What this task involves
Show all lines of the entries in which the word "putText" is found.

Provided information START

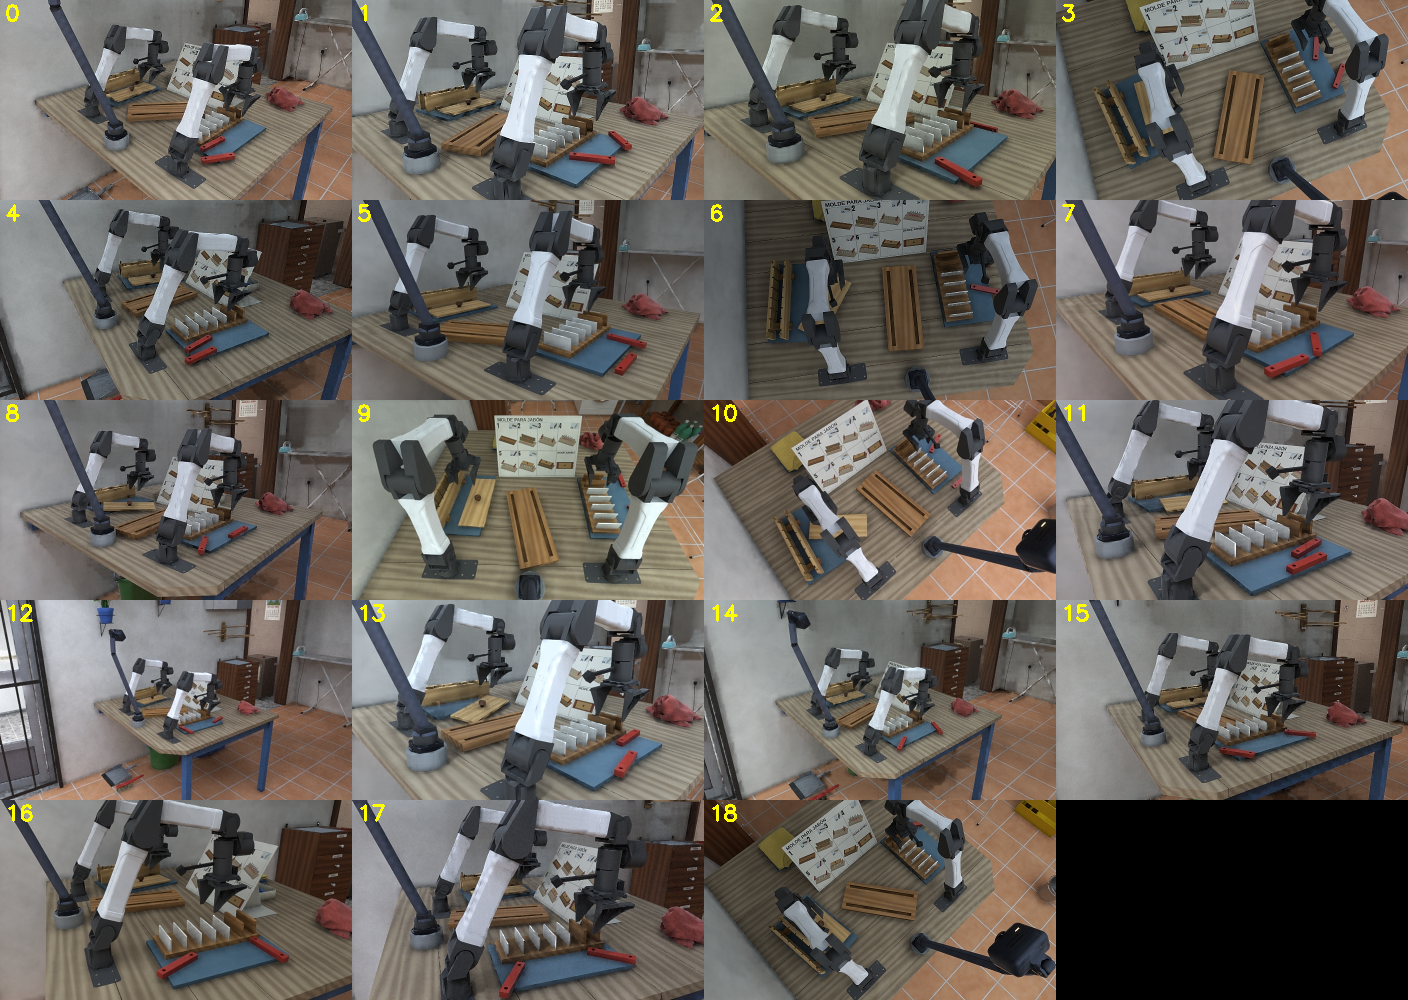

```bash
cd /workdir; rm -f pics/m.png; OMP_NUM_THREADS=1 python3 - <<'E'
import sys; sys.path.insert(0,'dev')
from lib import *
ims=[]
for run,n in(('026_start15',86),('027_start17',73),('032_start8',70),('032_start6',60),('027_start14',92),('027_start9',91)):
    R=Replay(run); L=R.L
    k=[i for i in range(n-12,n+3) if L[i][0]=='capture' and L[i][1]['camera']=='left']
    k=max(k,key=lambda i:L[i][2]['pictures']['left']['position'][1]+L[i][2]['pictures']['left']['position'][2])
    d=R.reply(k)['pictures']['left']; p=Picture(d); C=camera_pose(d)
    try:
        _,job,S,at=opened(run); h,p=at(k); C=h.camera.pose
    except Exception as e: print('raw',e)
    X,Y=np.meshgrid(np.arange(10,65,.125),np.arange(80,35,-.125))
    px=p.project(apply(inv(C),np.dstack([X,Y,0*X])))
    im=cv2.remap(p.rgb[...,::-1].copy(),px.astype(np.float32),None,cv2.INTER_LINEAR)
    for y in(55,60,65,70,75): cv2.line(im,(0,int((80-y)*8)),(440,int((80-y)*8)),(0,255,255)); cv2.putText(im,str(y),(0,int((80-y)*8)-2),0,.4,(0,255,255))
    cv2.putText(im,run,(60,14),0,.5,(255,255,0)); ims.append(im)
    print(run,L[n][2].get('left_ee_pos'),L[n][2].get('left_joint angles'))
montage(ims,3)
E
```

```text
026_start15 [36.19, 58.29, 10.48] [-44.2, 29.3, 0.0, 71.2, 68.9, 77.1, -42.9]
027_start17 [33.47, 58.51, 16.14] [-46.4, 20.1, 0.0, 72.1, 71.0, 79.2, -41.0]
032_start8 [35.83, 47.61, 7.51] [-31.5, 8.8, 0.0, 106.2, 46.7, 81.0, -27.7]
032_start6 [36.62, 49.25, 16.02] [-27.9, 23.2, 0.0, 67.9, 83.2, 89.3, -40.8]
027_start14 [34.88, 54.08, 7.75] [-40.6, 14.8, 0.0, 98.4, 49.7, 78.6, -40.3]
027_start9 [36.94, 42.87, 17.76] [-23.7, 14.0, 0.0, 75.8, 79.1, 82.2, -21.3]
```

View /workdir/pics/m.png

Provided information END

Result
    for y in(55,60,65,70,75): cv2.line(im,(0,int((80-y)*8)),(440,int((80-y)*8)),(0,255,255)); cv2.putText(im,str(y),(0,int((80-y)*8)-2),0,.4,(0,255,255))
    cv2.putText(im,run,(60,14),0,.5,(255,255,0)); ims.append(im)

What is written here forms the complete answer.